Astrophysical constraints on neutron star $f$-modes with a nonparametric equation of state representation

Abstract

We constrain the fundamental-mode ($f$-mode) oscillation frequencies of nonrotating neutron stars using a phenomenological Gaussian process model for the unknown dense-matter equation of state conditioned on a suite of gravitational-wave, radio and X-ray observations. We infer the quadrupolar $f$-mode frequency preferred by the astronomical data as a function of neutron star mass, with error estimates that quantify the impact of equation of state uncertainty, and compare it to the contact frequency for inspiralling neutron-star binaries, finding that resonance with the orbital frequency can be achieved for the coalescences with the most unequal mass ratio. For an optimally configured binary neutron star merger, we estimate the gravitational waveform's tidal phasing due to $f$-mode dynamical tides as $7^{+2}_{-3}$ rad at merger. We assess prospects for distinguishing $f$-mode dynamical tides with current and future-generation gravitational-wave observatories.

Figures (7)

• Figure 1: Mean (solid) quadrupolar $f$-mode frequency and symmetric 90% credible interval (shaded) as a function of neutron star mass, as inferred from different astrophysical datasets. For the PSR dataset, we show only the 90% credible interval. Every realization (dashed) of the $f_2(m)$ relation is monotonically increasing, but the mean of the distribution turns over above 2 $M_\odot$ because the EOSs that support larger neutron star masses are stiffer than average and thus have systematically lower $f_2$.
• Figure 2: Comparison between the inferred quadrupolar $f$-mode frequency and the gravitational-wave frequencies at contact for a realistic population of binary neutron star coalescences.
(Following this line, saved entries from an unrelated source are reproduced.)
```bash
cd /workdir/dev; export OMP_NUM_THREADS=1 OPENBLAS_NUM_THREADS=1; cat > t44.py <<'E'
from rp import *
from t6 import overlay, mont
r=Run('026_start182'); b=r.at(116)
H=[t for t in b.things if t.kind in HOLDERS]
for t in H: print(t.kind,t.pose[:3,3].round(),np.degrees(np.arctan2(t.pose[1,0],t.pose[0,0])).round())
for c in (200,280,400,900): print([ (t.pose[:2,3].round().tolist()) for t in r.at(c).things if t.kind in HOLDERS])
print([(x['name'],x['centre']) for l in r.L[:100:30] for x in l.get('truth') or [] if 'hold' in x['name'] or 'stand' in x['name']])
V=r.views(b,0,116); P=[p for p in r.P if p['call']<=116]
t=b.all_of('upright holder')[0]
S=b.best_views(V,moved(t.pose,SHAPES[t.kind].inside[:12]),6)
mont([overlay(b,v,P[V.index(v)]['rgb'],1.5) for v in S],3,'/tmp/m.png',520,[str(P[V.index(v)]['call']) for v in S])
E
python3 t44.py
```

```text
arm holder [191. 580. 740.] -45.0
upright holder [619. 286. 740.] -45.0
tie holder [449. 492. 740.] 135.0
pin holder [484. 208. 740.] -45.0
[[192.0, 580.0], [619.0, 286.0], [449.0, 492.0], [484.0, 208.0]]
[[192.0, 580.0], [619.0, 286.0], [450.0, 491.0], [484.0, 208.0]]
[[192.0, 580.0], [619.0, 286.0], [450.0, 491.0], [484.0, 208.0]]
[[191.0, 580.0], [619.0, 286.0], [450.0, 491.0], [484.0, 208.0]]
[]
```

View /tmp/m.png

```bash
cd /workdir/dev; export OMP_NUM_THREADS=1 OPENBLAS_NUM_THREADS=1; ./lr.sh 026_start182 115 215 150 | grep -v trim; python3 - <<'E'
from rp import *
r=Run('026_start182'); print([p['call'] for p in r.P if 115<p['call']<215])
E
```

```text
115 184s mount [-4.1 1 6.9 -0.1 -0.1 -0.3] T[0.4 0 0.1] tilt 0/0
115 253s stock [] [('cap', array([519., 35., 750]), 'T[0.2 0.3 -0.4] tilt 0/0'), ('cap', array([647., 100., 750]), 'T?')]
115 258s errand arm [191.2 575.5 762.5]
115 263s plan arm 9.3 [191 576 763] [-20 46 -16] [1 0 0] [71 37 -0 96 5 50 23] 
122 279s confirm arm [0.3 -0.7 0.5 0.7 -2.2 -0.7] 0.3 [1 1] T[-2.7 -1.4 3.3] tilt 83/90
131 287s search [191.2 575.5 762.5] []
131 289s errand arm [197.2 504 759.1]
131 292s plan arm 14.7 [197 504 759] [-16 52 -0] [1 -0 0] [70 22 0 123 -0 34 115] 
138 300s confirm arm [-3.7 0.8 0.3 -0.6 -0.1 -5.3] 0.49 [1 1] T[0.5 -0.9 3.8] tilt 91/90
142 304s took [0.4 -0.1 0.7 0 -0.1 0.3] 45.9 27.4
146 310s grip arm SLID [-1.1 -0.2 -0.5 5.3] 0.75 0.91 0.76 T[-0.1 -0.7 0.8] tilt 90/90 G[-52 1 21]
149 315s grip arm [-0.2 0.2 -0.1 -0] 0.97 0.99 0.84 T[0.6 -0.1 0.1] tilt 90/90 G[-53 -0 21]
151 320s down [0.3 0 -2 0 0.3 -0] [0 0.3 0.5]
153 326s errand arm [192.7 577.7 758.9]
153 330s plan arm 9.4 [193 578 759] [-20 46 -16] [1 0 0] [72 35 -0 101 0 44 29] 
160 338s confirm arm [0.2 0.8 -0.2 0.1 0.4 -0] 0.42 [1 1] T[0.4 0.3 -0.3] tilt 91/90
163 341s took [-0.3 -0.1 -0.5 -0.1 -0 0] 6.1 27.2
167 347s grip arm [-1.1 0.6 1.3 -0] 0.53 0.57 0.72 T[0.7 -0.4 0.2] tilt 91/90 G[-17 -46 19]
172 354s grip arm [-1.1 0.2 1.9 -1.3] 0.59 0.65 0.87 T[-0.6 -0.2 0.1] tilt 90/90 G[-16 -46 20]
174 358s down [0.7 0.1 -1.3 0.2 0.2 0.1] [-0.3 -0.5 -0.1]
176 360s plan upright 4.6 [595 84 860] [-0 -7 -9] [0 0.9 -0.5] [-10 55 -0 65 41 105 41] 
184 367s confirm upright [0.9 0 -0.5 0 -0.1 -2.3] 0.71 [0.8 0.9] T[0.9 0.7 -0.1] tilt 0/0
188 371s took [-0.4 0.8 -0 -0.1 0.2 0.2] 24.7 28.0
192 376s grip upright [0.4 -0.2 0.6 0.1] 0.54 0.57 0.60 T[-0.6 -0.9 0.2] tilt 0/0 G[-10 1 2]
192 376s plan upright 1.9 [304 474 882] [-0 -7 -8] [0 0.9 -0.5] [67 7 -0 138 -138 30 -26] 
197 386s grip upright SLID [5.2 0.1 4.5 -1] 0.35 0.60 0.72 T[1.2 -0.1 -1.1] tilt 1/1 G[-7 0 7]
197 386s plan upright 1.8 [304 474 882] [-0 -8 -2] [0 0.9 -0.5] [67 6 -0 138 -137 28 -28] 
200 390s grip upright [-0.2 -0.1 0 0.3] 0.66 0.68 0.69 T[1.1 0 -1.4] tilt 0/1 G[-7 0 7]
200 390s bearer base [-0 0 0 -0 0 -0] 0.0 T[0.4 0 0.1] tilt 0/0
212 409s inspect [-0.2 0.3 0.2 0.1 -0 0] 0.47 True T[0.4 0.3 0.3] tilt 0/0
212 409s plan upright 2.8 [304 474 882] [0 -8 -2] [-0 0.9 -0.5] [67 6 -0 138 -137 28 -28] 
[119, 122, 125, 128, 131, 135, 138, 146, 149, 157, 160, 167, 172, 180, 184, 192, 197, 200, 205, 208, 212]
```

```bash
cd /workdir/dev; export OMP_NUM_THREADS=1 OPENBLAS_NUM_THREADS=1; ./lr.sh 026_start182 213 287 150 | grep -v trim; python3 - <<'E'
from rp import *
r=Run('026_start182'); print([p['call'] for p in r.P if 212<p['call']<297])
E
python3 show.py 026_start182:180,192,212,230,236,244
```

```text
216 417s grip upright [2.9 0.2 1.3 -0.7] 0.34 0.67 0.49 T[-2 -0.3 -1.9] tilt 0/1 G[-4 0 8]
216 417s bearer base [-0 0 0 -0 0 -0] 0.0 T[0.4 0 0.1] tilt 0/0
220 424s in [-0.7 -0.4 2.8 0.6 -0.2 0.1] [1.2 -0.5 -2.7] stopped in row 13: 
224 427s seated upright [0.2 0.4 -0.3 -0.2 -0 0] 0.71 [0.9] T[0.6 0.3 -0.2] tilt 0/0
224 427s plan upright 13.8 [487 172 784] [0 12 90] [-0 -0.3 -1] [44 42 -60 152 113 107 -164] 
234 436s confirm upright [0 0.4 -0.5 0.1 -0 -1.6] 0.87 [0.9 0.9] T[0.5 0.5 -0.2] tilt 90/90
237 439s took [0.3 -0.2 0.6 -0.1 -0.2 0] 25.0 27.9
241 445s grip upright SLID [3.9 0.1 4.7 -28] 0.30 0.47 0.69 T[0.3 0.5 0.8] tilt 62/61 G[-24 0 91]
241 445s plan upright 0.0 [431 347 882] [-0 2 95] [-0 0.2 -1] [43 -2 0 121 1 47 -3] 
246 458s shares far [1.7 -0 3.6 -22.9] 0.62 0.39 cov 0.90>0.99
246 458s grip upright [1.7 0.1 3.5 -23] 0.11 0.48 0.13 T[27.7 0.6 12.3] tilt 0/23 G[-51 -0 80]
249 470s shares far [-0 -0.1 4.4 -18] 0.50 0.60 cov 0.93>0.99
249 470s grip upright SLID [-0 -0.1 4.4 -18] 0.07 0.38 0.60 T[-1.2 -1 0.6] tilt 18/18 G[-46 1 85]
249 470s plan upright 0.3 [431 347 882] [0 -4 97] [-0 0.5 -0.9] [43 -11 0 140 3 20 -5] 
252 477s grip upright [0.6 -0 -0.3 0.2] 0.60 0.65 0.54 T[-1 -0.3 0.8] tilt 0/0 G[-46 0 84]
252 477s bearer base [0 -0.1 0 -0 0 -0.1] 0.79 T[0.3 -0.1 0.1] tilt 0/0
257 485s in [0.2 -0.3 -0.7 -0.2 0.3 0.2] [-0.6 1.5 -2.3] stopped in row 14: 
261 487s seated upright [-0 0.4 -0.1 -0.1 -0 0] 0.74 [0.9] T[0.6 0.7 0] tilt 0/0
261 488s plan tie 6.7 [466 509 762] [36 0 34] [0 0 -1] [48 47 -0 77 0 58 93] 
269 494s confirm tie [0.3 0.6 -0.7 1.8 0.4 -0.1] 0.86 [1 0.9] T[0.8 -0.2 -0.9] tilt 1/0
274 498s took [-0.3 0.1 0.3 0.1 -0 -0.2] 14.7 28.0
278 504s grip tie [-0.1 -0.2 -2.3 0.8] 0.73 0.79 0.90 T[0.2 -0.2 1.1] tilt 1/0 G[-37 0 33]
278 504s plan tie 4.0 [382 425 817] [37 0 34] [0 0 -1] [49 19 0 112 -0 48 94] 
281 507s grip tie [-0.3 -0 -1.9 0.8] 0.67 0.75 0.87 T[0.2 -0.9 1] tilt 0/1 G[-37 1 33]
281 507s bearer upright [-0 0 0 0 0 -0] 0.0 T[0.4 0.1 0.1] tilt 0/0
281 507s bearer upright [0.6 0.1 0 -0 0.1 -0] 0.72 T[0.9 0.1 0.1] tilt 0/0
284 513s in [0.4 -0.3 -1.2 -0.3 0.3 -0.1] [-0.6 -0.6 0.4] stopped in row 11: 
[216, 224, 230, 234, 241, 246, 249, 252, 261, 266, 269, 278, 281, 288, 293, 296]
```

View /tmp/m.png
The PSR+GW+NICER constraints from Fig. \ref{['fig:Envelope Plot']} are shown. Resonance of the orbit with the $f$-mode only occurs if $f_2$ is below the contact frequency.
• Figure 3: Inferred two-dimensional marginal posterior distributions over mass and quadrupolar $f$-mode frequency for the primary (solid) and secondary (dashed) components of GW170817. The distributions are conditioned on three different observational datasets. Contours delimit 90% credibility regions.
• Figure 4: Inferred two-dimensional marginal posterior distributions over the radius of canonical (top) or TOV-mass (bottom) neutron stars and the corresponding quadrupolar $f$-mode frequency. The distributions are conditioned on three different observational datasets. Contours delimit 90% credibility regions. The value of $f_{1.4}$ is strongly (anti-)correlated with $R_{1.4}$. A similar correlation is observed between $f_{\rm TOV}$ and $R_{\rm TOV}$. The correlation coefficients are quoted in the legend.
• Figure 5: EOS-averaged tidal phase at merger from quadrupolar $f$-mode dynamical tides as a function of binary neutron star component masses. The tidal phase is evaluated at the contact frequency with the fmtidal model from Ref. SchmidtHinderer2019. The EOS distribution is informed by the PSR+GW+NICER dataset.